Ardent young men from think tanks saw ‘Margaret’ as their real queen, the Boudicca modern Britain had summoned. Even older gurus of the right, such as Enoch Powell, warned that the Queen’s overseas ambition was mere swollen pride. In the 1970s the Marxist left had derided the monarchy and she had been assaulted on punk T-shirts. The hostility of right-wing radicals in the 1980s was as serious. By then many on the left had begun to delude themselves that, deep down, the Queen was secretly on their side, so ‘one nation’ that she was really a leftie herself.
Margaret Thatcher herself gave no shrift to anti-Queenism, at least in public. In her memoirs, she said that ‘stories of clashes between “two powerful women” were just too good not to make up’ and praised the Queen for her conduct of the weekly audiences. These, said Lady Thatcher, were no mere formality: ‘they are quietly businesslike and Her Majesty brings to bear a formidable grasp of current issues and breadth of experience’.1 The Tory revolutionary was so punctilious and respectful of her monarch it was almost embarrassing. She curtseyed lower than the Queen thought necessary. ‘It was the starchiest relationship. She was deferential, much too deferential.
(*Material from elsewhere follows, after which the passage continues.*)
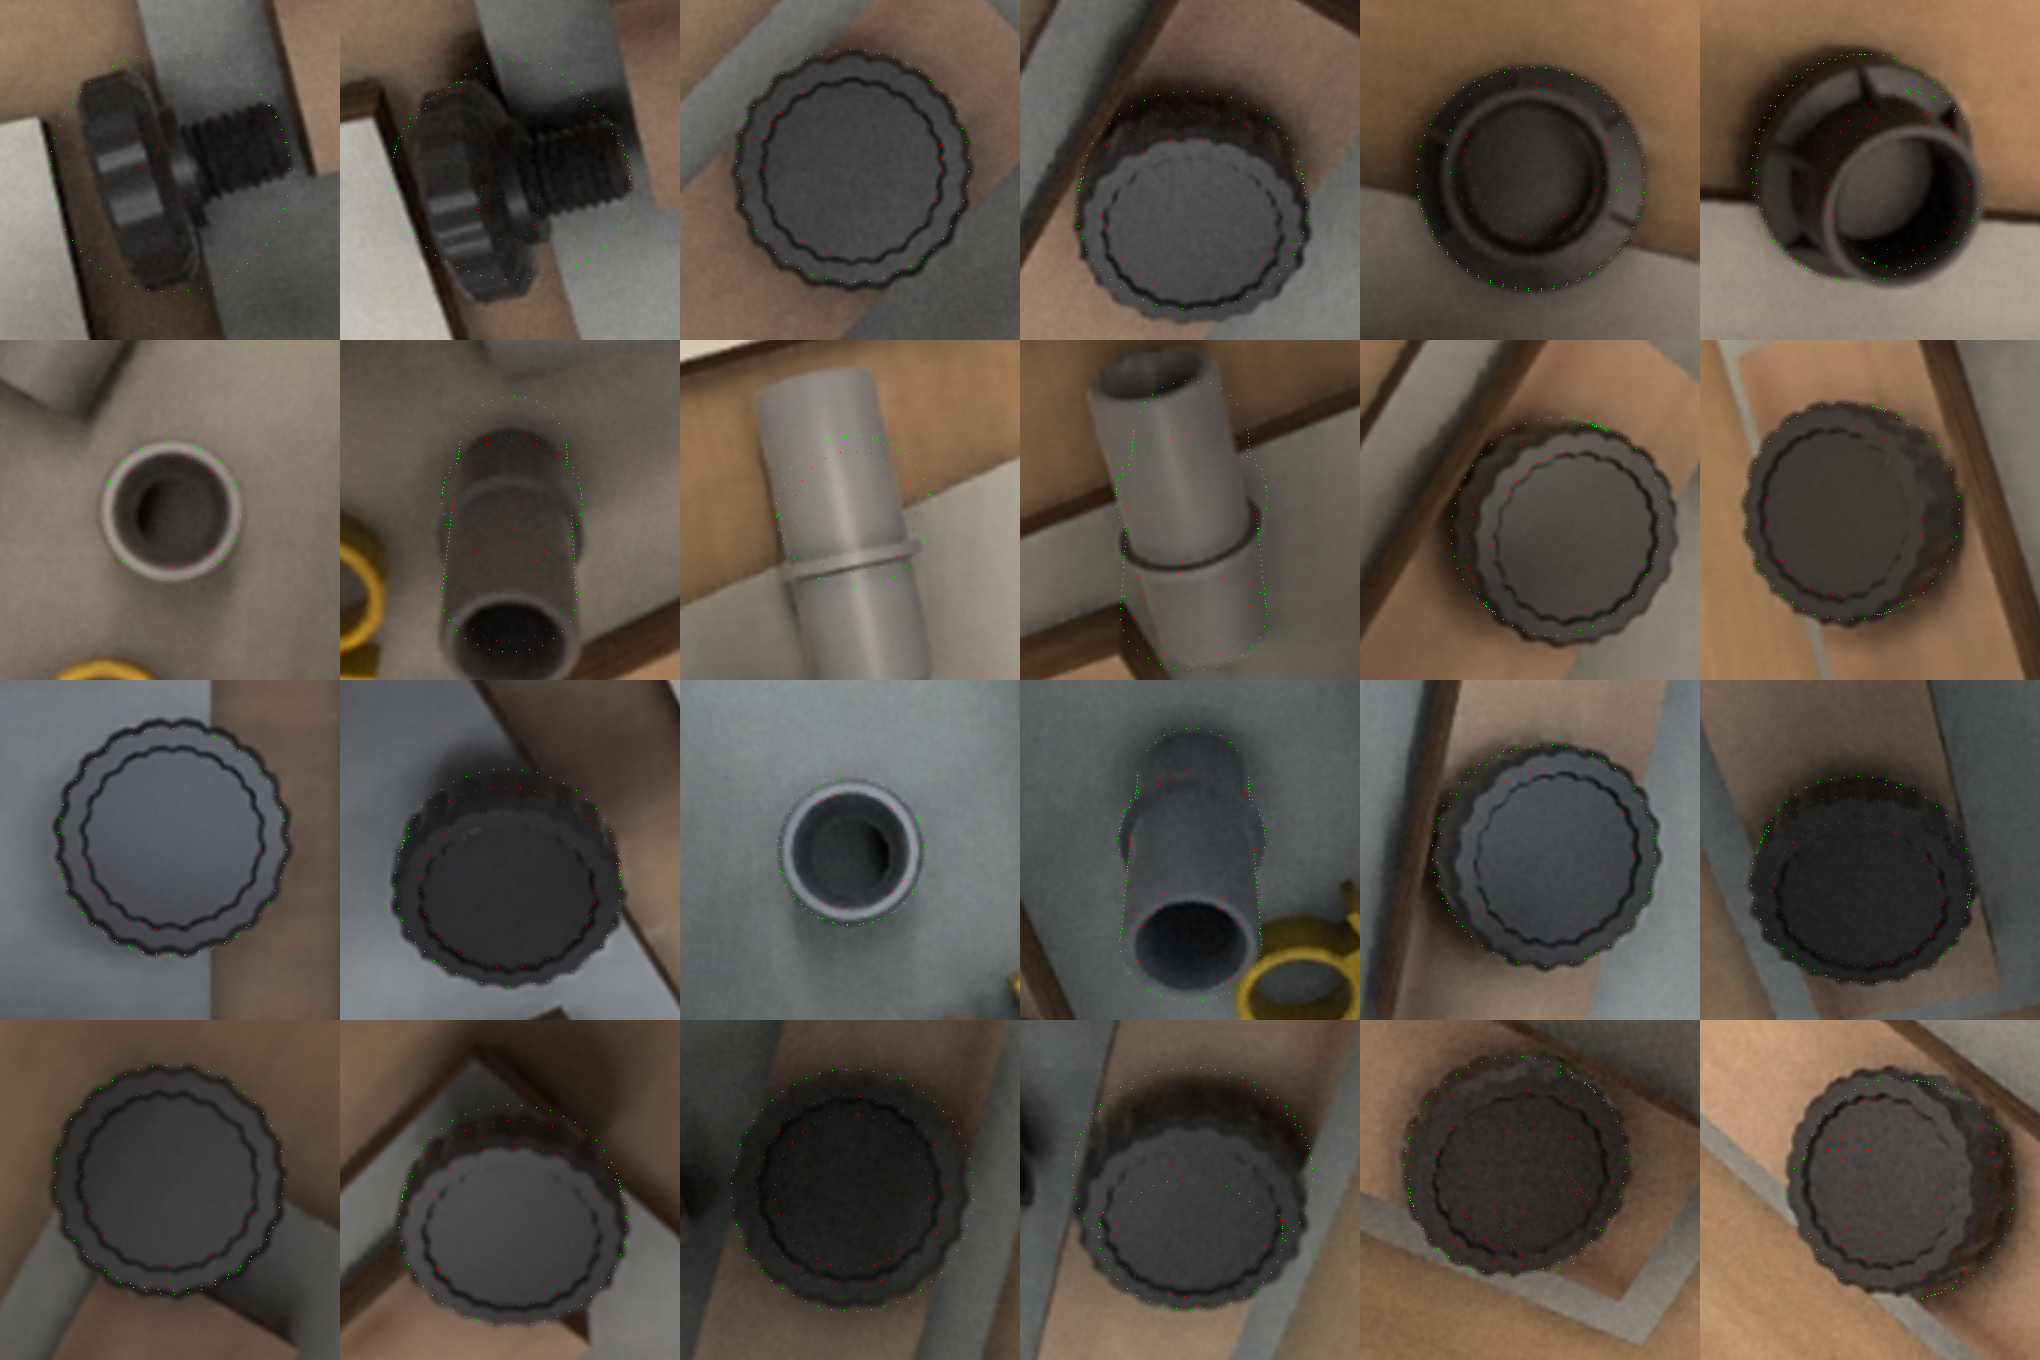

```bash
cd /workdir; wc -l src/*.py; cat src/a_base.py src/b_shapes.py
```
The Queen was not requiring so much,’ said one long-time observer. ‘The Queen had some most amusing and well-observed lines about Thatcher,’ says a family friend.
Some senior Whitehall sources believed that there was an early ‘stiffness’ between the Queen and Mrs Thatcher. Several say that each of them found the choreography of having two women at the apex of British life slightly awkward, which was why they rarely appeared together. There were early and earnest discussions about which should go to which national events, including to pay their respects at disasters. Some officials recall meetings to make sure the prime minister was not wearing a similar outfit to the Queen. Others say no: the Queen ‘does not notice what other people wear’. Margaret Thatcher’s refusal to leave with the rest of ‘the ladies’ at the end of dinner caused some discussion before she came to Balmoral. Throughout her reign the Queen’s relationship with prime ministers had been with men, either older than herself and to be respected, or younger and to be helped by almost maternal listening. Here was someone different.
There were ice-breakers, none more effective than Denis Thatcher, whose role as prime ministerial consort was not so different from Prince Philip’s. He was equally adept at making himself scarce when ‘the wife’ had state business to attend to, while intervening to protect her at tricky social moments. Denis Thatcher got on well with the Queen Mother, enjoyed a drink as much as she did, and was punctilious about royal protocol. This went some way to making the annual Balmoral visits easier, though unlike other prime ministers, the always-impatient Margaret Thatcher used the trip north to Scotland to get through party business as well. She would visit Tory officials in Edinburgh, stay with Sir Hector Laing, the genial leading elder of Scottish Toryism, at his estate, and perhaps manage a meeting of North East Scottish Conservatives, before arriving at Balmoral. This time management was noted, with some wry amusement, by the Palace. Once she arrived, there was the problem of entertaining such an uncountrified and work-focused prime minister. Asked whether the prime minister would be joining the rest walking on the hill, the Queen dryly replied, ‘I think you will find Mrs Thatcher only walks on the road.’ And later when Denis Thatcher suggested to his wife it was time to retire for bed – the Queen has a strict 11.15 p.m. curfew – she apparently replied with a puzzled: ‘Bed? What we would do up there?’ Afterwards this caused some royal giggling.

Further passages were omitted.